BuzzOff

Detect annoying sounds

READY
Press Start to begin listening
Detection History
Live Spectrum 0 – 22 kHz

Options

Frequency Band ?
Sensitivity ?
Filter white noise ?
Spectrum detail ?
When detected ?
Theme ?

Sample Rate Limitation

Things to try

  • Disconnect Bluetooth headphones or speakers. Bluetooth audio devices often force the system into a lower sample rate (typically 8–16 kHz). Switching back to the built-in microphone usually restores 44.1 kHz or 48 kHz.
  • Try a different browser or restart the app. Some browsers or system audio sessions get locked into a lower rate. Closing other apps that use the microphone and reloading the page may help.
  • Use a desktop or laptop computer. Mobile browsers sometimes cap the microphone sample rate to conserve battery. A desktop browser is more likely to give you the full 44.1 kHz needed for high-frequency detection.

But why is this a problem?

Detecting a frequency reliably requires a sample rate of at least twice that frequency — this is the Nyquist–Shannon sampling theorem. The highest frequency a given sample rate can capture is called the Nyquist frequency (half the sample rate). Any sound above that limit is simply invisible to the analyser — the math we need to do to break down the audio into frequencies means higher frequency sounds just cannot be detected, no matter how loud it is.

This is a limitation of your browser, computer or microphone, not of the app. Please try the options above like disconnecting bluetooth and stop/start monitoring to try again.

About BuzzOff

BuzzOff listens for high-frequency tones used as mosquito repellents, "teen deterrents," or other annoying sound devices and alerts you when one is detected.

NOTE : BuzzOff does not record or store any audio. It only analyzes the live frequency spectrum in real time, entirely within your browser. No audio or data ever leaves your device.

Modes

  • Annoy — Scans 14 .. 20 kHz, the broad range used by deterrent devices
  • Mosquito — Focused on 16 .. 18.5 kHz, the classic "mosquito tone"
  • Custom — Set your own frequency range

Alerts

  • Notify — Sends a browser notification when a tone is detected. Useful when running in a background tab
  • Beep — Plays a short audible beep tone (880 Hz, a pleasant A5 note) when detection starts
  • Tab title — Changes the browser tab title to "⚠ DETECTED" so you can spot it at a glance without looking at the page. On by default
  • Flash — Briefly flashes the screen red on detection

Sensitivity

Filter white noise

Spectrum detail

Note on Background tabs and Mobile

Every browser is a bit different. Phones are different to computers for a lot of reasons, and the people who make them use a lot of tricks to not use up your battery on stuff you're not using right now. Browsers throttle background tabs to save resources. When BuzzOff is not the active tab, detection may be delayed or missed. For best accuracy, keep the BuzzOff window visible on screen — even in a small window or a second monitor. This page/app will work best in a real computer, but it has been built to work ok on a phone too. But if the page isn't on your screen it might not keep working properly for you. Sorry, I don't make the phone.

How it works

BuzzOff uses your computer's microphone to capture audio, then analyzes the frequency spectrum in real time looking for energy in the target band. It can only hear what your microphone can hear — so physical distance, walls, and your hardware's frequency response all affect results.

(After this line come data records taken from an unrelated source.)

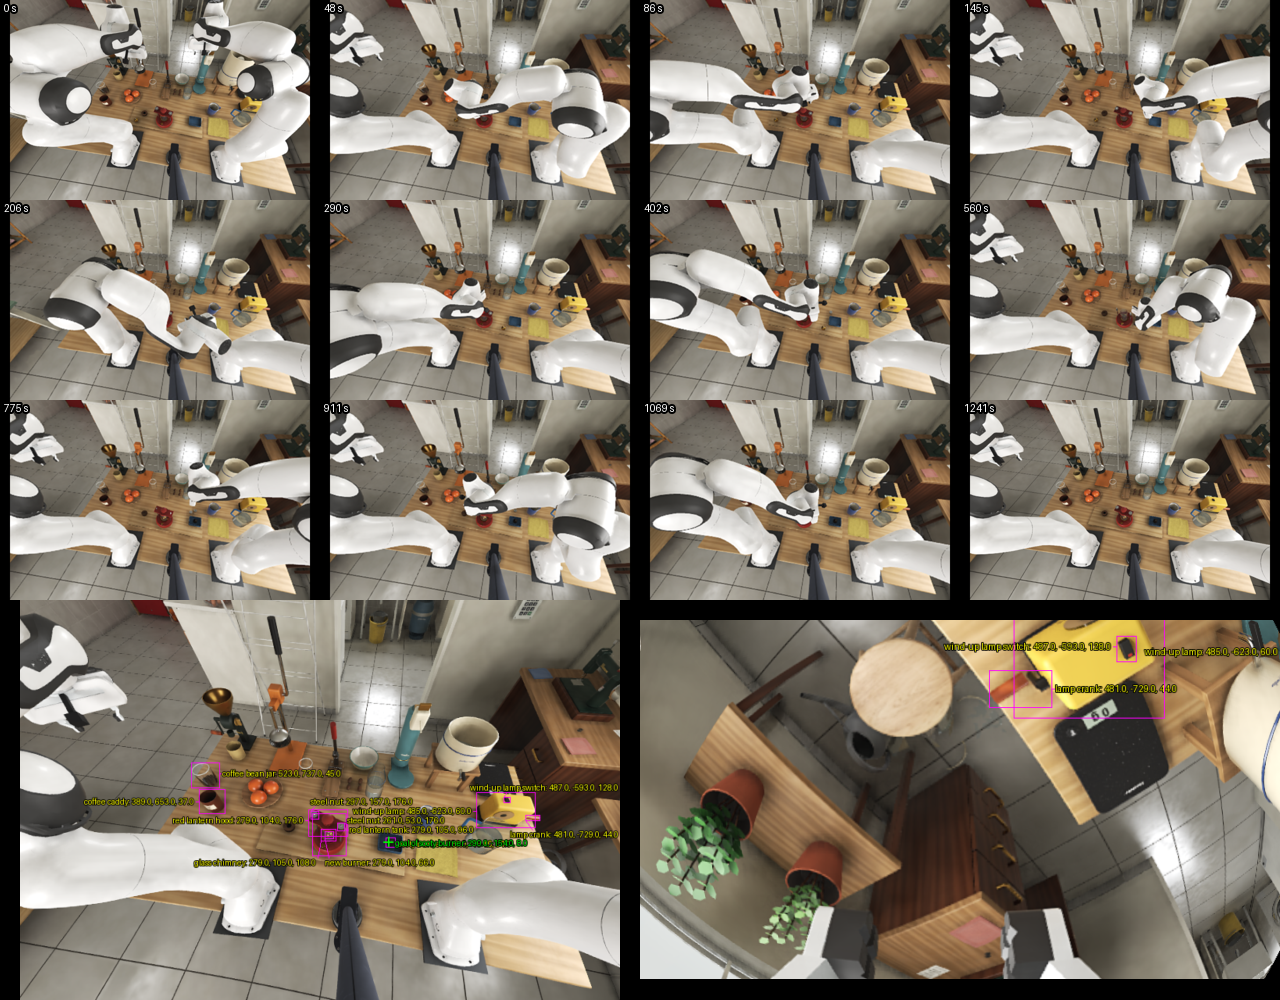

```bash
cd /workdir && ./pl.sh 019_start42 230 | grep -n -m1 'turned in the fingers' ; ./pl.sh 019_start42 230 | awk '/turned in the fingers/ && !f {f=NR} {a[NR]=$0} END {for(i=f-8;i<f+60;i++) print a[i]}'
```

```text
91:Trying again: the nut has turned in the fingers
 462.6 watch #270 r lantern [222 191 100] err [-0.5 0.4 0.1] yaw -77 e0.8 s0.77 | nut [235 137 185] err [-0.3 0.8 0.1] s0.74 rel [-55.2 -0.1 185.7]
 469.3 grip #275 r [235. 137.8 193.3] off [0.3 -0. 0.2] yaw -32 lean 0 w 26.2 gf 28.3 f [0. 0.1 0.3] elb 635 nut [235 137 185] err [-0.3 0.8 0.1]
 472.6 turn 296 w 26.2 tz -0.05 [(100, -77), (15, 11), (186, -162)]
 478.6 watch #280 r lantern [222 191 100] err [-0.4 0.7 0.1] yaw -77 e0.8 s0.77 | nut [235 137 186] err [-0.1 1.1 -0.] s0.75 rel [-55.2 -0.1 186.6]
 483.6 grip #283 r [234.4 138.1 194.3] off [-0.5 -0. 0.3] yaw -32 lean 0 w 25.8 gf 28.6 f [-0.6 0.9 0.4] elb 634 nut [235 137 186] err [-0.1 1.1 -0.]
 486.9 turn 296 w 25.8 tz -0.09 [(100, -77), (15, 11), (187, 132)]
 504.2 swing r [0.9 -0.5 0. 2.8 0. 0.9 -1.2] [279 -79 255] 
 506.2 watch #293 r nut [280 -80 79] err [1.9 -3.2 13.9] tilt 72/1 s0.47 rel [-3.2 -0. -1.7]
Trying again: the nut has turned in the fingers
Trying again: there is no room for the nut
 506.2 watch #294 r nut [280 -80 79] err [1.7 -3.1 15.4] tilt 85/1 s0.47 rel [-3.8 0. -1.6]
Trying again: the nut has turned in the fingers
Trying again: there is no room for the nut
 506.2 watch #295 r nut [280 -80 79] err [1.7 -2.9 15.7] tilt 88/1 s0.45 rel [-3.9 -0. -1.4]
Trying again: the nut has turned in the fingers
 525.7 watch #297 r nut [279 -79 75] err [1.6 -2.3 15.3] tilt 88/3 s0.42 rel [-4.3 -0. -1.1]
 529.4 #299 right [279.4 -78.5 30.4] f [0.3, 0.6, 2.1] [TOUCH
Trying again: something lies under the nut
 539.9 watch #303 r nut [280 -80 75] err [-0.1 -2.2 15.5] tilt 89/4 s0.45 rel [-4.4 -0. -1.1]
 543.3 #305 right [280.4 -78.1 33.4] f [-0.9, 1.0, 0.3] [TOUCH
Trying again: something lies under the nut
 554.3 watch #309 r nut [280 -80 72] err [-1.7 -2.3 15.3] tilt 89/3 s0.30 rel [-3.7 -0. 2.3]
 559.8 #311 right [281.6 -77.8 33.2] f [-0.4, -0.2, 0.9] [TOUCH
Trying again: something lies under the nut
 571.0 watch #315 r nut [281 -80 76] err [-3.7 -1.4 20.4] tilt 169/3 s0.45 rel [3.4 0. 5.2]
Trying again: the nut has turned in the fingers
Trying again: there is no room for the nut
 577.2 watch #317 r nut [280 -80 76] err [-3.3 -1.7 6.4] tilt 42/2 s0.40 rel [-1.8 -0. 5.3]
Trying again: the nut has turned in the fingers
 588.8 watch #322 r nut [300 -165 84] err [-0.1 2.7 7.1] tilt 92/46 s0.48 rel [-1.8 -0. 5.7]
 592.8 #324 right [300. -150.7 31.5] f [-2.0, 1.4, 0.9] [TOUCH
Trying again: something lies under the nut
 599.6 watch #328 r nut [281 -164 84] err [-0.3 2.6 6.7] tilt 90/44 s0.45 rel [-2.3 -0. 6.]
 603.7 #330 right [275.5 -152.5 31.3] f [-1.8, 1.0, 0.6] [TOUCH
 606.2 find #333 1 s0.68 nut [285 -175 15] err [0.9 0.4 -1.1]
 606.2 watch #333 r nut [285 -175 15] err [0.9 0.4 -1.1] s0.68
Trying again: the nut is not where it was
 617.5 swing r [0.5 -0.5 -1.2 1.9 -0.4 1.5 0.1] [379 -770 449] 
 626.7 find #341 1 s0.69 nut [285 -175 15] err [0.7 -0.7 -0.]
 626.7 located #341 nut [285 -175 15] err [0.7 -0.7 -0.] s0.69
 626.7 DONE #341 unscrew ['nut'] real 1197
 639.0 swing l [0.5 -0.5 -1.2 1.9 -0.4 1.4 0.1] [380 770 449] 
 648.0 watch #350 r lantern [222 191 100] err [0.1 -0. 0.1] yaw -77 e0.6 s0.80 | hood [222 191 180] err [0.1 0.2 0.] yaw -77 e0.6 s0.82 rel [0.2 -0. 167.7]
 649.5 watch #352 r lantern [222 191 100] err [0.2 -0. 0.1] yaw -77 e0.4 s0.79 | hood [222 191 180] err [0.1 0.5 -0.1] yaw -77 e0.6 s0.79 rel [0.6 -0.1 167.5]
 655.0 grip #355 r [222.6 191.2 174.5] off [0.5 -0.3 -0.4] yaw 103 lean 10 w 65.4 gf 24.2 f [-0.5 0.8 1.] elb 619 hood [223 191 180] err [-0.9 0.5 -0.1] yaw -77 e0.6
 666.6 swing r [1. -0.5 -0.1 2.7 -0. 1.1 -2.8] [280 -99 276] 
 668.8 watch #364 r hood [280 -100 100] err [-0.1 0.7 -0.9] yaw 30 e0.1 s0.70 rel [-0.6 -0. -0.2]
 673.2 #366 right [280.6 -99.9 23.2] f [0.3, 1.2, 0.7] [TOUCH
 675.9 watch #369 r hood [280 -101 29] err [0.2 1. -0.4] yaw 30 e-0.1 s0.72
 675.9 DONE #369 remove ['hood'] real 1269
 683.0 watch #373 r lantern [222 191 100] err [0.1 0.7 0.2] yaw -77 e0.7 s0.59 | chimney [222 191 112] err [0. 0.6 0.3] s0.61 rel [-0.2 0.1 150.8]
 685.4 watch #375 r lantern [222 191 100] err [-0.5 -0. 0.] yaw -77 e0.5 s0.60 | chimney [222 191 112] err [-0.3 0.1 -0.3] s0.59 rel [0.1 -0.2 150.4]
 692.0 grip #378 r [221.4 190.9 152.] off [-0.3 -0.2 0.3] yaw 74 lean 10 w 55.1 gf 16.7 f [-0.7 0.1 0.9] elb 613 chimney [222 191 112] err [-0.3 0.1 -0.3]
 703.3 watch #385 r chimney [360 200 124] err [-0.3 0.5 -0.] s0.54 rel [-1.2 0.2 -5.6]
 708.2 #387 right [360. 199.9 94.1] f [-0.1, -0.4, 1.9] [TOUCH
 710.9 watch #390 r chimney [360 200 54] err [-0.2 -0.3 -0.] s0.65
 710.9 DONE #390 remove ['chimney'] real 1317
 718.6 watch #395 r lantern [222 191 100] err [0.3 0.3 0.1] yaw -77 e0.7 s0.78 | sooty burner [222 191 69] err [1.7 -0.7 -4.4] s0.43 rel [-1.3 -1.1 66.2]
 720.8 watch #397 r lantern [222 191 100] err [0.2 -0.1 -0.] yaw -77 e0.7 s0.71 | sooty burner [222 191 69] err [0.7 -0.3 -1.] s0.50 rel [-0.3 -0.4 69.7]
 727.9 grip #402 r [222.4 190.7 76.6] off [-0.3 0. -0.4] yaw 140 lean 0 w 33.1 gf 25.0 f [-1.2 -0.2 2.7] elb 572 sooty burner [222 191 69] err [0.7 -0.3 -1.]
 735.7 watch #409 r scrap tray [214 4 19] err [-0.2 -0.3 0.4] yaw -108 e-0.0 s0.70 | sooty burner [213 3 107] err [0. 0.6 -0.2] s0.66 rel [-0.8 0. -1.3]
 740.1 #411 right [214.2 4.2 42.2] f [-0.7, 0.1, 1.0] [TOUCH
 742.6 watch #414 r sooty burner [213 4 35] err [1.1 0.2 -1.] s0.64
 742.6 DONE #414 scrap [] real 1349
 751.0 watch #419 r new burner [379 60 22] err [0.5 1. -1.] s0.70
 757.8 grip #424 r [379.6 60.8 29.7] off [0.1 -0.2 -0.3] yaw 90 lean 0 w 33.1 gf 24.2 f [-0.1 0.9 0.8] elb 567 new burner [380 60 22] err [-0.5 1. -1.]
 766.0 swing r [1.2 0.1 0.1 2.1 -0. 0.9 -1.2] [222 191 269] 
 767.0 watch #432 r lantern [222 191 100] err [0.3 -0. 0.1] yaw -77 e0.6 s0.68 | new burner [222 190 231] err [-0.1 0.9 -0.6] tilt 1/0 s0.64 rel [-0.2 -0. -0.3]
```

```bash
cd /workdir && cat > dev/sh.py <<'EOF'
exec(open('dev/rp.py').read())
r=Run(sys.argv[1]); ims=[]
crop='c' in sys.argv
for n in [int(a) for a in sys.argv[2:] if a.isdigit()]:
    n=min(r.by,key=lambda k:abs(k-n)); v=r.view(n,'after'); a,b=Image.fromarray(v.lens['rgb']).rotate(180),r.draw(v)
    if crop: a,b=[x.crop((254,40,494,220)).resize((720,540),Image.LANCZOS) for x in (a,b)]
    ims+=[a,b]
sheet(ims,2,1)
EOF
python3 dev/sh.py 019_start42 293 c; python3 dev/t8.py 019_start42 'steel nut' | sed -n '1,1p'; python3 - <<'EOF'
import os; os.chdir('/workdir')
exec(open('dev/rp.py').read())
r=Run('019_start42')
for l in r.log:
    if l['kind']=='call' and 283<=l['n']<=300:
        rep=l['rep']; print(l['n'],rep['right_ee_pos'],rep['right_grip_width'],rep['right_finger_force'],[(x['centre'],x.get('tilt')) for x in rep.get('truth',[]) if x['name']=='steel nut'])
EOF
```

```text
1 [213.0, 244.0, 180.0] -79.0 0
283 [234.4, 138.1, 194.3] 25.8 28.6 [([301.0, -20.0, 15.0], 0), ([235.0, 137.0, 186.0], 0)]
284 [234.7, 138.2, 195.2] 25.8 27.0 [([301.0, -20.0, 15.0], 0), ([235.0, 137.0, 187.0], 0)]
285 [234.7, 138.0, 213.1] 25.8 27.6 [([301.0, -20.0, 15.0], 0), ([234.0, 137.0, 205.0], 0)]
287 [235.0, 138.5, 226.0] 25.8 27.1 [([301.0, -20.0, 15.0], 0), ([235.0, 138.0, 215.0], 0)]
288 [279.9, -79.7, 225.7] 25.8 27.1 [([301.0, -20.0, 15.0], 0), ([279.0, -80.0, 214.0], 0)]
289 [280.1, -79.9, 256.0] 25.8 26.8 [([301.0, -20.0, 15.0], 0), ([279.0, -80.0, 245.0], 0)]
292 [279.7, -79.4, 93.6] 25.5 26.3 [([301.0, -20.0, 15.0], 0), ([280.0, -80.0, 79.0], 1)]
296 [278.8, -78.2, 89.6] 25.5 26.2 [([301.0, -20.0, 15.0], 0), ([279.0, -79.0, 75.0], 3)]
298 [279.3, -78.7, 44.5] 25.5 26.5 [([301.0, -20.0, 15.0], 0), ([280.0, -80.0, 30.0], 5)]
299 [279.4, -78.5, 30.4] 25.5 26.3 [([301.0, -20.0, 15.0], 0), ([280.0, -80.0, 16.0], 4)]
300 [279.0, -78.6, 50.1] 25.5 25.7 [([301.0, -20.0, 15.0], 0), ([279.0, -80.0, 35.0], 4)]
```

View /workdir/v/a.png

If your computer has more than one microphone or audio input (e.g. built-in mic, USB interface, headset), you need to select the right one in your system sound settings — BuzzOff uses whichever input your system has set as the default. It might even be using your headphones, the page can't know that.

Why and How I wrote this

Some jokers at school think it's hilarious to play the high-pitched "mosquito" tones to annoy the other kids in class with pure plausible deniability. The teacher can't hear the tone, so nobody will ever know or prove anything, right? Well maybe not, until now.

For those wondering, I'm an old-school engineer which means I have written my share of FFTs and DCTs by hand, in languages and for platforms nobody cares about any more. For this app I just spent a nice free morning with an AI agent which let me build it in straight no-dependency javascript. It's small, simple, and not quite vibe-coded, but pretty close. And if it helps either of my kids find out which mouth breather is playing that stupid annoying sound then it's been worth it.

The code and app are released free into the world under MIT license meaning you can go forth and use it to find annoying sounds wherever they lurk. Go get 'em.

Dedicated to my kids - Love you <3

Installing as an app

BuzzOff can be added to your home screen or desktop so it opens like a regular app. That means you can install it once and then use it even if you don't have internet access:

  • iPhone/iPad: tap the Share button in Safari, then Add to Home Screen.
  • Android (Chrome): tap the three-dot menu, then Add to Home Screen or Install app.
  • Chromebook / Chrome desktop: look for the install icon in the address bar, or use the three-dot menu → Install BuzzOff.